FinTech is an industry of constant change. In many cases, this change has led to wonderful technologies to make the financial lives of consumers easier and more enjoyable.

 

However, companies in the FinTech world have to be rigorous in the pursuit of ‘knowing their customer’. All companies with financial responsibilities must follow the guidelines set out by the FCA (Financial Conduct Authority) whenever they receive a request for an application.

 

It is crucial that FinTech businesses do their utmost to check applicant identities. This helps cut crime, fight fraud, and stops mistakes. Overall, it should help to lower costs and streamline the business operations that consumers can’t see, in order to provide those things they can: Lower costs and better services.

 

This process can be categorised into several different areas, but the four main points are:

  • Risk management
  • Customer due diligence
  • Transactional analysis
  • Potential for product misuse

Most financial institutions use three different stages of gaining the information required to judge an application. These boil down to three different degrees of accessing information:

  • CIP (Customer Identification Programs) – These cross-reference data from an applicant’s official documents with government data in a bid to confirm an individual’s identity. Artificial Intelligence has had a part to play in the security of this process, as self-learning algorithms allow quicker approval.
  • CDD (Customer Due Diligence) – The use of the above analytics combined with a deeper social analysis. This includes using social media as a way of analysing customer transaction data and financial responsibility.
  • EDD (Enhanced Due Diligence) – This combines the use of both CIP and CDD with the added emphasis on decision-makers. Every recordable piece of data around people’s profiles will be compared as to ensure companies are getting the full picture of the individual they are releasing finances to.
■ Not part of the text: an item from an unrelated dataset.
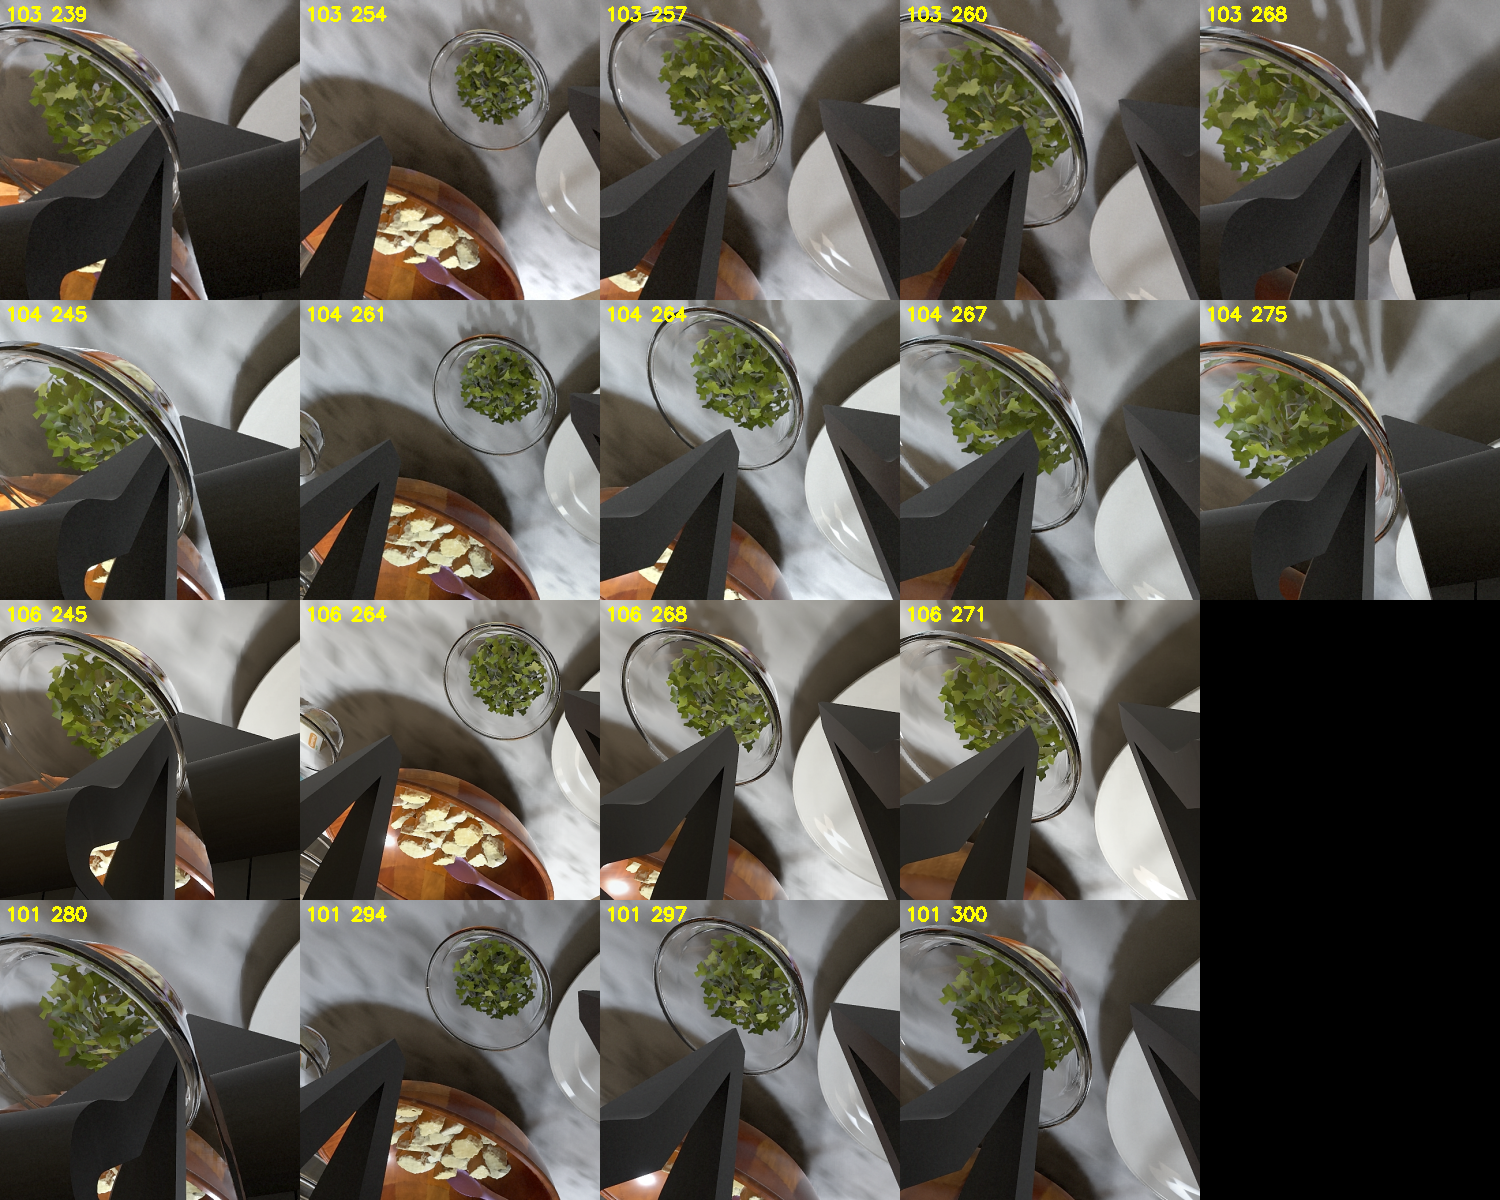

It is important that disruptors still use these processes in order to prevent fraud.

This is not only for compliance and security. If FinTech startups are subject to fraud due to inconsistencies in (know your customer KYC) processes they will tarnish their reputation as a secure financial provider. There could be legal repercussions for companies who do not enforce KYC laws.

The majority of high-street banks will use a mixture of human and digital processes in order to confirm identities. The nature of this process has the potential to cause friction as these security steps standing between the customer and their goal. This is something to address and explain, but not to be feared.

The nature of operating systems means that if a customer’s background undergoes a number of speedy checks and does not match the requirements needed to be granted an account, then they will be automatically rejected. However, all customers are given final sign-off by a human, someone who is able to recognise differences in spending patterns over time and apply common-sense on top of ‘computer sense’.

To streamline the time it takes to set-up accounts with digital account providers, FinTechs are using complex software to track digital footprints and cross-reference this with government records to confirm identities. Companies such as Monzo have taken this a step further, requesting an applicant take a video on the device they have used to register in order to confirm their identity. Whilst many still consider these processes to be frustrating, they are significantly quicker than the processes undertaken by the legacy banks.

Innovation within the technology industry should allow electronic KYC to be further streamlined. One example is software such as the one used by digital identity specialists Jumio. Applicants are asked to take a picture of their passport and then a subsequent photograph of themselves winking to confirm that the photograph is fresh.. This is further proof that FinTechs are striving to make the application for accounts/services as easy as possible.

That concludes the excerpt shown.